Moscow and NATO have both engaged in a number of increasingly large military drills, and military activity raises the possibility of an accident which could provoke conflict, or at least a further increase in tensions.

The progression towards larger military drills shows no sign of slowing down, with NATO currently preparing for the Trident Juncture 2015, christened “the biggest NATO exercise since the end of the Cold War.”

Over 35,000 troops, 200 aircraft and 50 warships from 33 countries will take part in exercises across Italy, Spain and Portugal from September 28 to November 6, with the aim of testing the NATO Response Force, and especially the rapid response Point Force.

Aggressive rhetoric increasingly common

As well as military drills, the rhetoric stepped up a notch this week as both sides moved closer to permanently deploying troops in border zones, breathing new life into the specter of the Cold War. Not only does there exist the threat of conventional weapons, but long-standing treaties on the deployment of nuclear weapons are also being strained.

“This confrontation so far has been mostly just for show, with each side trying to demonstrate to its own people and the other guy that they are determined not to back down. Leaders on both sides are sure they can control it,” and roll it back whenever they decide to, says Viktor Kremeniuk, deputy director of the official Institute of USA-Canada Studies in Moscow.

Deployments only add to tensions

The U.S. recently revealed a plan to deploy heavy weaponry along NATO’s borders with Russia, a move which Moscow claims is a gross violation of previous agreements.

Russian President Vladimir Putin warned that Russia would be forced to react to such a plan. “If someone threatens our territories, it means that we will have to aim our armed forces accordingly at the territories from where the threat is coming. How else could it be? It is NATO that approaching our borders, it’s not like we are moving anywhere,” he said.

This week, Putin announced that 40 new intercontinental ballistic missiles would be added to Russia’s arsenal this year, provoking criticism from Western leaders. However bad the headlines may read, both sides are in fact modernizing their arsenals and the situation appears to be largely under control.

Medium- and short-range nuclear missiles are an area of greater concern for some experts. NATO’s missile defense system seems likely to provoke the deployment of Iskander-M missile in the Russian enclave of Kaliningrad.

Accusations of treaty violations have been flying from both sides. Washington has said that Moscow has violated the Intermediate Nuclear Forces (INF) accord, and then threatened to deploy nuclear-capable missiles in Europe. Such a move would spell the end for the INF.

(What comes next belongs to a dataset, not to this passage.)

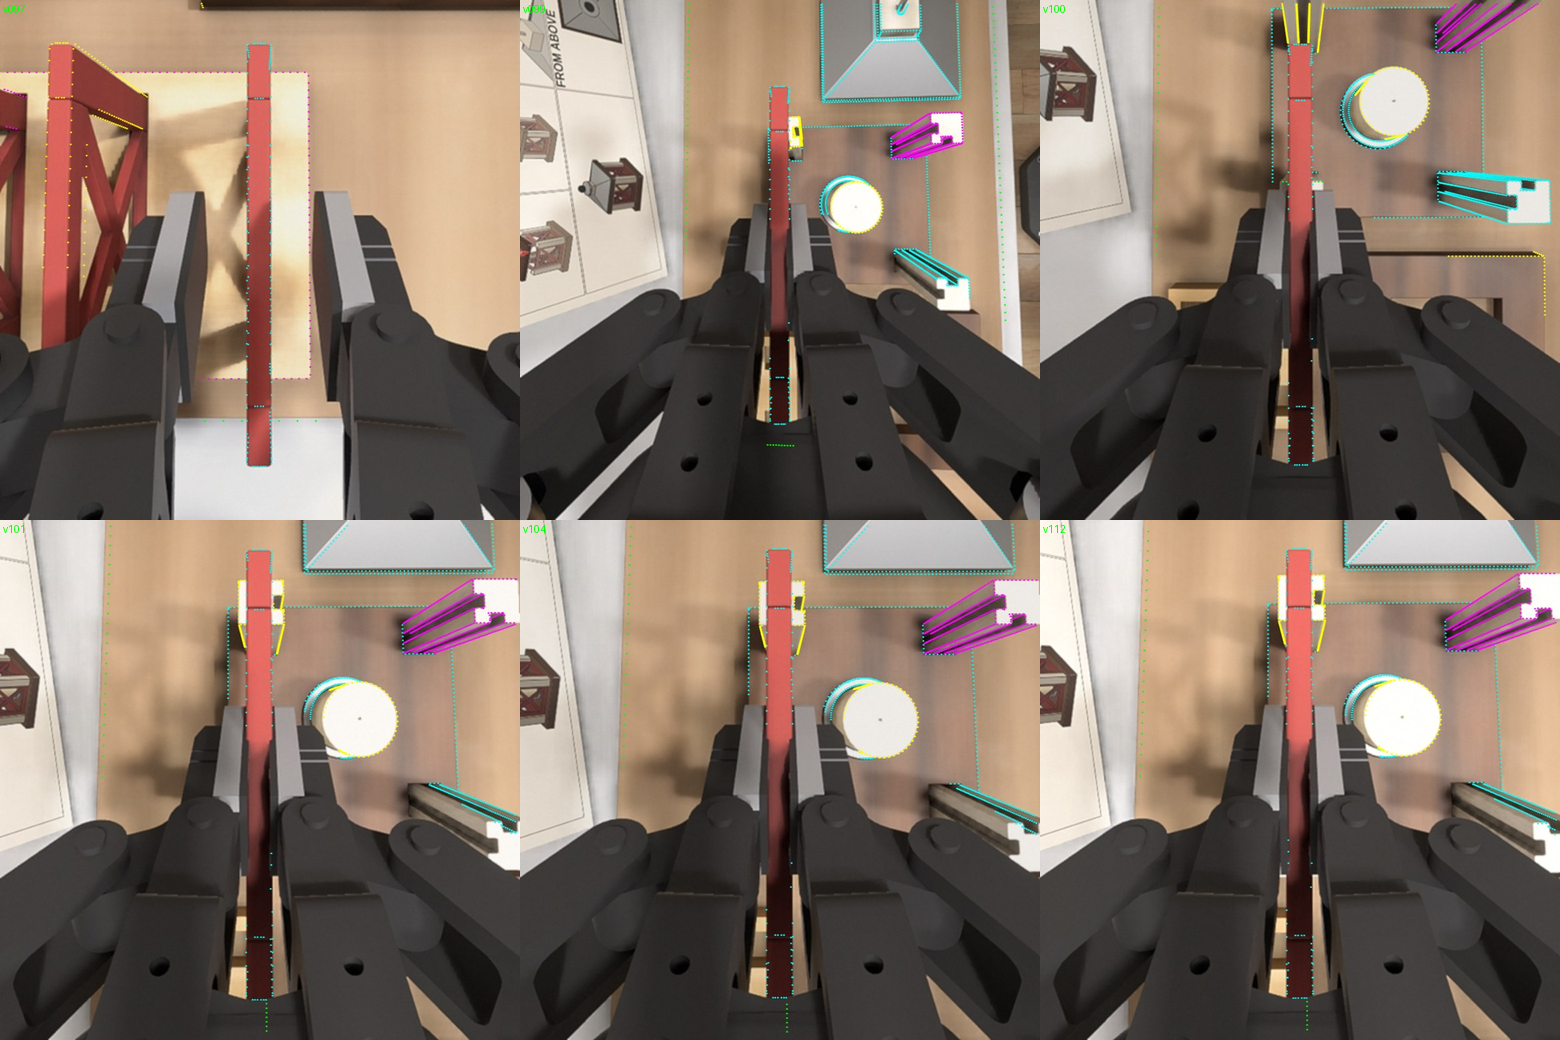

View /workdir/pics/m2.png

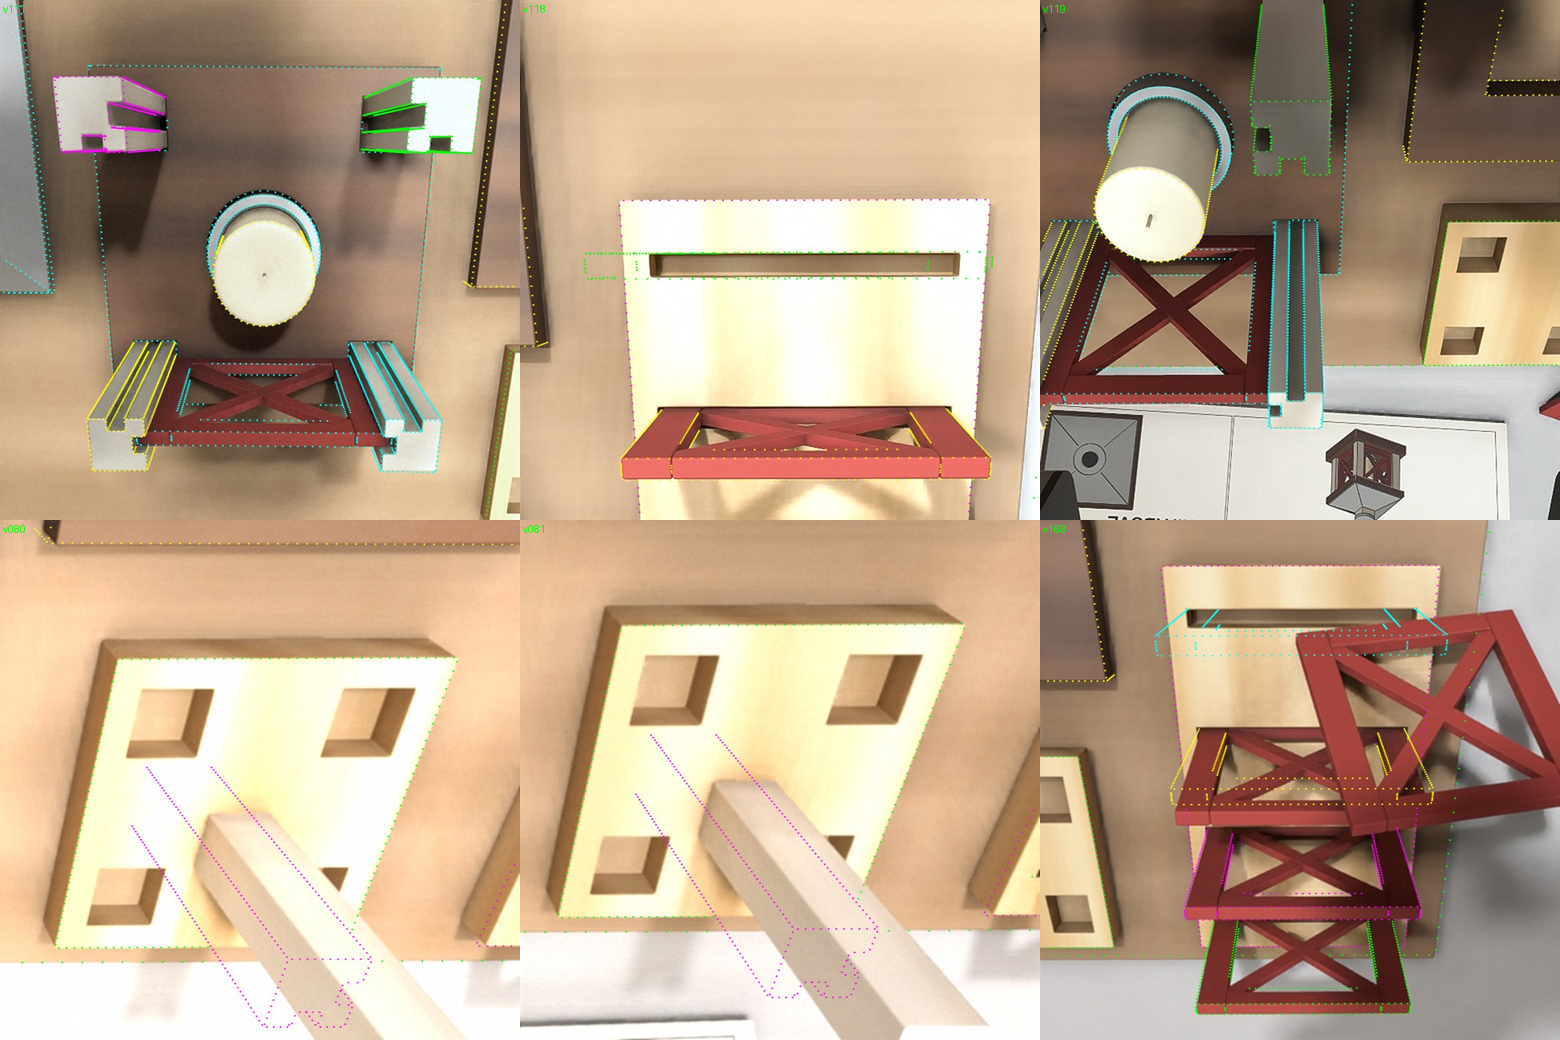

“We are seeing a very serious turn,” says Alexander Golts, an independent expert on the Russian military. “We had a stable status quo, based mainly on treaties and mutual trust. When you transition from that to a situation where security is based on mutual military deterrence, that’s a very different world. But that’s where we are headed, quite rapidly.”

Treaty violations only encourage return to Cold War-style standoff

The cancellation of the INF could see the return of the nuclear standoff which weighed heavily on Europe in the mid-1980s, when the population of almost all European capitals knew that they were within 8 minutes of Soviet and U.S. missiles.

“It’s in no one’s interests to scrap this treaty, but it’s clearly become a target for people on both sides who think words must be backed up by resolute actions,” says Kremeniuk.

“We have all these people who never left the cold war mentality behind, who seem to think their moment has arrived. The logic of escalating rhetoric, followed by confirming actions, is already in full swing. Unless leaders on both sides call a halt to this deterioration, the basic pillars of European security – which people worked so hard to put in place – could get knocked away.”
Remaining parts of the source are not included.